I shall leave you now and maybe when i come back I'll have a book review . I make no promises but I'll do my best.

Friday, February 9, 2007

my soundtracks obsession

There are certain songs in certain movies that you want to hear again and again.Add to that an internet connection and a functionable odc program and you've got yourself a whole lotta music.And like that isn't enough there are a few shows..tv shows.(admitedly they're either just starting or not airing in romania) that have amazing soundtracks.

Like One Tree Hill..yes ok...teen show but check this out: The Cure, Led Zeppelin,Jack's Mannequin.

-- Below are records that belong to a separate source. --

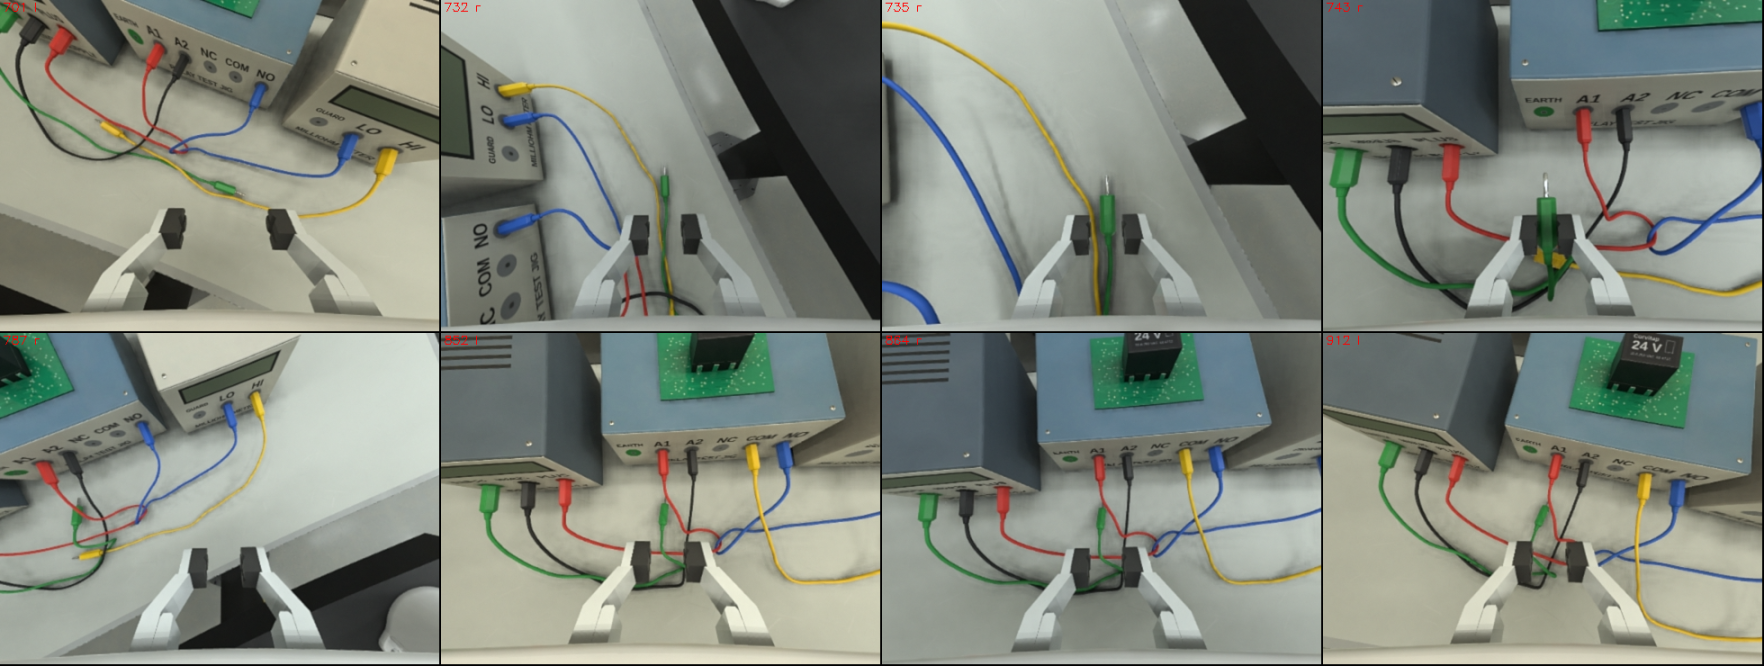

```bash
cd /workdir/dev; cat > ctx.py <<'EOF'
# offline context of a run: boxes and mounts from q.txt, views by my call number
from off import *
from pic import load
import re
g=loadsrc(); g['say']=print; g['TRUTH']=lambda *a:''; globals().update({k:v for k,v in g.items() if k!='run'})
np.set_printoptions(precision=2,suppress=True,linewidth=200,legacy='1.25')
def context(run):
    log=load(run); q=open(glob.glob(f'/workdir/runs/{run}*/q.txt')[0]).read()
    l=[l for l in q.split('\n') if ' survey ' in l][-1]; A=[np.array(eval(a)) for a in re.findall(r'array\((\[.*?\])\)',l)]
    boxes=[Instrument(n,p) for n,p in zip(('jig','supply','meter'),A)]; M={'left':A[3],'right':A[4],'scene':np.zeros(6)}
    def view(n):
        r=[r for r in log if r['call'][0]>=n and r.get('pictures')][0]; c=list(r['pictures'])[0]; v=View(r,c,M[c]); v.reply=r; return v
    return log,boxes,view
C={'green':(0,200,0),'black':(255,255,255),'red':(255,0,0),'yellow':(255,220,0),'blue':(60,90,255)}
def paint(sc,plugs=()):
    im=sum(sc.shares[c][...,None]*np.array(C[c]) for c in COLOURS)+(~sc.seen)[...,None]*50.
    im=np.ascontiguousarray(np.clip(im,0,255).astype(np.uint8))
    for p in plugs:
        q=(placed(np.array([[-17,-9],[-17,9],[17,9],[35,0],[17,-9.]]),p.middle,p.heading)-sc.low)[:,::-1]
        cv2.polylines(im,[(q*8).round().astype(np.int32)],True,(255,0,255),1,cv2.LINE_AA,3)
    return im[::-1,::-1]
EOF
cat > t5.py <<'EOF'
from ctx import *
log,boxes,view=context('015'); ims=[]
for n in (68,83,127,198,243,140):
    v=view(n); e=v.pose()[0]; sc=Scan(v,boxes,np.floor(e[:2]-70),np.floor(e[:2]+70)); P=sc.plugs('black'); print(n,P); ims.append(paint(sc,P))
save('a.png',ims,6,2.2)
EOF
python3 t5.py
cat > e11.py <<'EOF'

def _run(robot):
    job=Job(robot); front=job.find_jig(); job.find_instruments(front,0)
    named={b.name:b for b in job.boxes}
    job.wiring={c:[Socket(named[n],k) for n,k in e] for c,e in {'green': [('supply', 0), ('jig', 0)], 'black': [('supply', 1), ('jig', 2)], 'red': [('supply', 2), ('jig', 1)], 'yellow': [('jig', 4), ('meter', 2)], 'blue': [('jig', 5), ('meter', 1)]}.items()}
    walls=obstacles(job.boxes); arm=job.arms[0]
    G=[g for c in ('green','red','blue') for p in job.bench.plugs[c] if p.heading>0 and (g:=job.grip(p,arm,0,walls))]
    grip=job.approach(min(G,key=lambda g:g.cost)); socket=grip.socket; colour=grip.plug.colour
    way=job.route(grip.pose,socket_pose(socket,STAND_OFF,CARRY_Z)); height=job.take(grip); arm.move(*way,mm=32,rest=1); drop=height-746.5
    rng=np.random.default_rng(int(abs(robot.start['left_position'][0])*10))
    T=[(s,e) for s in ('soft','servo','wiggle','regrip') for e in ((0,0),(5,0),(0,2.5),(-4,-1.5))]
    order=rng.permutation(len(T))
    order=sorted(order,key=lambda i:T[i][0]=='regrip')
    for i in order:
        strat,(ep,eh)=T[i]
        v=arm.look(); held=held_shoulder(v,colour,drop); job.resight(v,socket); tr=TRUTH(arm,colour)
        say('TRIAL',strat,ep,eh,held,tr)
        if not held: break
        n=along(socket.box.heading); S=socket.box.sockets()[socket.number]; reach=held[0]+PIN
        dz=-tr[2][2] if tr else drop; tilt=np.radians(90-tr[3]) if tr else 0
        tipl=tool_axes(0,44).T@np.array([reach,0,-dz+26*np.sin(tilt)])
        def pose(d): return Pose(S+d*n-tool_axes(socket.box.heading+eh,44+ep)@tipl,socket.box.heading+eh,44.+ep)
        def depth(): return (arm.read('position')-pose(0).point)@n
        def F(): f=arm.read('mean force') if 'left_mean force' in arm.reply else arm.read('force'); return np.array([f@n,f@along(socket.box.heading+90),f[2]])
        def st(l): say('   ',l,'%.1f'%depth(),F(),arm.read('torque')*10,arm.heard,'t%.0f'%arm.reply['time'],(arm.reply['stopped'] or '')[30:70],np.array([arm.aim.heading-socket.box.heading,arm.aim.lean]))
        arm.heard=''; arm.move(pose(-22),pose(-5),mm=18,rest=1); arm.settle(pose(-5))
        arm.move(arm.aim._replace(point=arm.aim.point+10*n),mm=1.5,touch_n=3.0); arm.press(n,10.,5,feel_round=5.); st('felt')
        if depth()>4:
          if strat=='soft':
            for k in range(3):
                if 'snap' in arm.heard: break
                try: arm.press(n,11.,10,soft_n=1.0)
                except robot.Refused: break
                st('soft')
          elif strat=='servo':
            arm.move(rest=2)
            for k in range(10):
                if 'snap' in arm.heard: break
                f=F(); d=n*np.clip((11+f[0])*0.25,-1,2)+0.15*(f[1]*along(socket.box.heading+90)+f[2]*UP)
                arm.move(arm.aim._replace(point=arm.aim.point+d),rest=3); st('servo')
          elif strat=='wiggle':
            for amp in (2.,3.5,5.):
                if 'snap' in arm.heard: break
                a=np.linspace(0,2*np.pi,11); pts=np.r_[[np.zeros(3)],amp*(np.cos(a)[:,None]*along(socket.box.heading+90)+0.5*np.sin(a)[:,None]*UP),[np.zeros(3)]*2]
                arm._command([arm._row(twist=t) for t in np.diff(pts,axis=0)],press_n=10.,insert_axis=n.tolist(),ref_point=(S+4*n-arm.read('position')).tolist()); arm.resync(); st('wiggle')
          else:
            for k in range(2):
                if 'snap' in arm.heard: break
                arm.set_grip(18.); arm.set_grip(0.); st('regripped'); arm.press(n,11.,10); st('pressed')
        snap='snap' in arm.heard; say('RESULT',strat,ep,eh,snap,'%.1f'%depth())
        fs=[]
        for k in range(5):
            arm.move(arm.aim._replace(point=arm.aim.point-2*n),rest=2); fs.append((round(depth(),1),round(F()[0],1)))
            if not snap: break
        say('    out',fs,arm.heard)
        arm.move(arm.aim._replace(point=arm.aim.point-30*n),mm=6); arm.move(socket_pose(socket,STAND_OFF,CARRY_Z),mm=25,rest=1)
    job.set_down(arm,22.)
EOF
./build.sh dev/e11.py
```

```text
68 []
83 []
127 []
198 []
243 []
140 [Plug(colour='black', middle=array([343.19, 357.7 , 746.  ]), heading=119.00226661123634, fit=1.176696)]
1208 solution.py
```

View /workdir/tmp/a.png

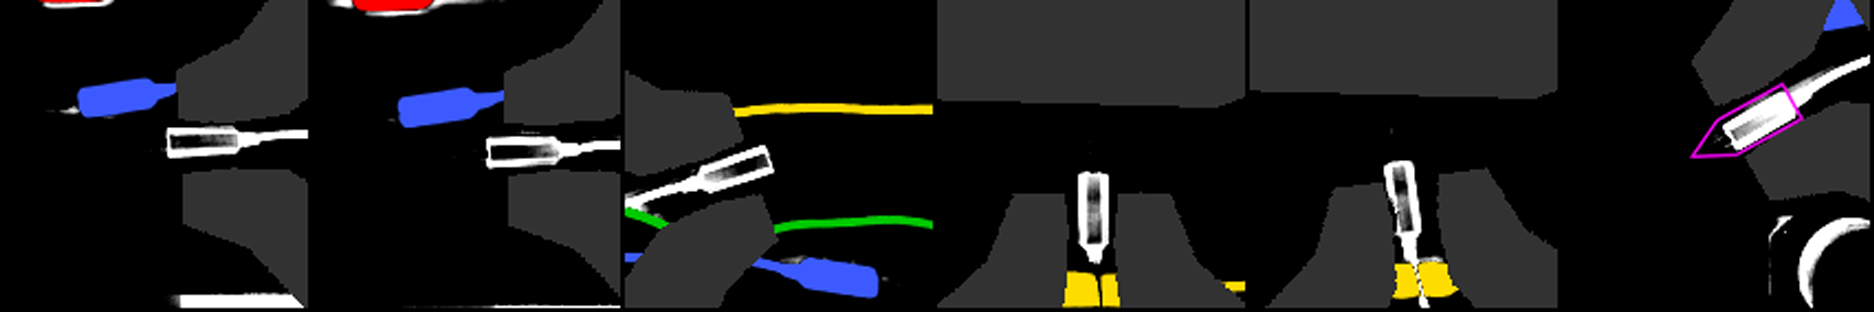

The Replacements, The Veils,Stereophonics,Travis...and that's just some of the bands whose songs were used as backround.

Amazing writers with amazing taste in music.

Smallville..a little too mass-aimed for my taste but Bush and Course of Nature are pretty ok in my book.

Grey's anatomy..ok I watch this one for the story line...getting to hear Buffseeds and Kate Havnevik is nice gravy though.

If I haven't recommended it by now Led Zeppelin - Since I've Been Loving You is one of the main reasons I like music and you should not miss the chance to be delighted by every wonderful note in jimmi page's incredible solo.